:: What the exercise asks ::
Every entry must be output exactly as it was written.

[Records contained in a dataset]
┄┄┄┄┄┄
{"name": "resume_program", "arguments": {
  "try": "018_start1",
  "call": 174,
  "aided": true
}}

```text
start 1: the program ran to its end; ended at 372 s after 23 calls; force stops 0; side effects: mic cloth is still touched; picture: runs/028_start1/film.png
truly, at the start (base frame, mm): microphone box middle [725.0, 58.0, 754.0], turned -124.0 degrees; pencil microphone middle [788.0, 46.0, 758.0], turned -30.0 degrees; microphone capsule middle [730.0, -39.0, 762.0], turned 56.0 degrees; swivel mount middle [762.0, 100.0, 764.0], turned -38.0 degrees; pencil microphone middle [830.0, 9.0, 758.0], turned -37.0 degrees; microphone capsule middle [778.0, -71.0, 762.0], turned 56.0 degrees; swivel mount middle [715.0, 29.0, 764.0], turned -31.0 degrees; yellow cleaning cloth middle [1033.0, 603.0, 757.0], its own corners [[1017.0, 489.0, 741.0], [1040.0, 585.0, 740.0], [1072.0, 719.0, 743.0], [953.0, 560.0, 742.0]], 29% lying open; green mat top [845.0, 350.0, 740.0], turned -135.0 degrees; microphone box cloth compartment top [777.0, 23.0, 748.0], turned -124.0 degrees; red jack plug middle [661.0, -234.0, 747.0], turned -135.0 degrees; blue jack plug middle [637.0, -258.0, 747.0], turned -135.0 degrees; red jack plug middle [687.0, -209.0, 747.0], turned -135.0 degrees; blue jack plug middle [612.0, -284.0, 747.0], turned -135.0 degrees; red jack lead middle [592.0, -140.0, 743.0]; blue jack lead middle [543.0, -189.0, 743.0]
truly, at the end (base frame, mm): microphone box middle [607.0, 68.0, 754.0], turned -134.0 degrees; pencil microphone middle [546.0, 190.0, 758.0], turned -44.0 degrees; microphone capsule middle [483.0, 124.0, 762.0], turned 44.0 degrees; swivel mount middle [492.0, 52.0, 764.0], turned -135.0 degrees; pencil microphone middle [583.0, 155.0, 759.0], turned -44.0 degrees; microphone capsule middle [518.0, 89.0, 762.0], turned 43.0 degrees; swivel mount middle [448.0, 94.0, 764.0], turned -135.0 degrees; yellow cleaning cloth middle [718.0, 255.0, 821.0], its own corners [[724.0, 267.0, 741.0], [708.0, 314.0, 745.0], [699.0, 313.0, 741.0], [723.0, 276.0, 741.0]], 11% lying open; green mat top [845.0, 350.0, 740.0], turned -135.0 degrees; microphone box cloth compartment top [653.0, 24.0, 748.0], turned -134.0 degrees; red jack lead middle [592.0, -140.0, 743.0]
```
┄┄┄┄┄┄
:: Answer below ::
{"name": "resume_program", "arguments": {
  "try": "018_start1",
  "call": 174,
  "aided": true
}}

```text
start 1: the program ran to its end; ended at 372 s after 23 calls; force stops 0; side effects: mic cloth is still touched; picture: runs/028_start1/film.png
truly, at the start (base frame, mm): microphone box middle [725.0, 58.0, 754.0], turned -124.0 degrees; pencil microphone middle [788.0, 46.0, 758.0], turned -30.0 degrees; microphone capsule middle [730.0, -39.0, 762.0], turned 56.0 degrees; swivel mount middle [762.0, 100.0, 764.0], turned -38.0 degrees; pencil microphone middle [830.0, 9.0, 758.0], turned -37.0 degrees; microphone capsule middle [778.0, -71.0, 762.0], turned 56.0 degrees; swivel mount middle [715.0, 29.0, 764.0], turned -31.0 degrees; yellow cleaning cloth middle [1033.0, 603.0, 757.0], its own corners [[1017.0, 489.0, 741.0], [1040.0, 585.0, 740.0], [1072.0, 719.0, 743.0], [953.0, 560.0, 742.0]], 29% lying open; green mat top [845.0, 350.0, 740.0], turned -135.0 degrees; microphone box cloth compartment top [777.0, 23.0, 748.0], turned -124.0 degrees; red jack plug middle [661.0, -234.0, 747.0], turned -135.0 degrees; blue jack plug middle [637.0, -258.0, 747.0], turned -135.0 degrees; red jack plug middle [687.0, -209.0, 747.0], turned -135.0 degrees; blue jack plug middle [612.0, -284.0, 747.0], turned -135.0 degrees; red jack lead middle [592.0, -140.0, 743.0]; blue jack lead middle [543.0, -189.0, 743.0]
truly, at the end (base frame, mm): microphone box middle [607.0, 68.0, 754.0], turned -134.0 degrees; pencil microphone middle [546.0, 190.0, 758.0], turned -44.0 degrees; microphone capsule middle [483.0, 124.0, 762.0], turned 44.0 degrees; swivel mount middle [492.0, 52.0, 764.0], turned -135.0 degrees; pencil microphone middle [583.0, 155.0, 759.0], turned -44.0 degrees; microphone capsule middle [518.0, 89.0, 762.0], turned 43.0 degrees; swivel mount middle [448.0, 94.0, 764.0], turned -135.0 degrees; yellow cleaning cloth middle [718.0, 255.0, 821.0], its own corners [[724.0, 267.0, 741.0], [708.0, 314.0, 745.0], [699.0, 313.0, 741.0], [723.0, 276.0, 741.0]], 11% lying open; green mat top [845.0, 350.0, 740.0], turned -135.0 degrees; microphone box cloth compartment top [653.0, 24.0, 748.0], turned -134.0 degrees; red jack lead middle [592.0, -140.0, 743.0]
```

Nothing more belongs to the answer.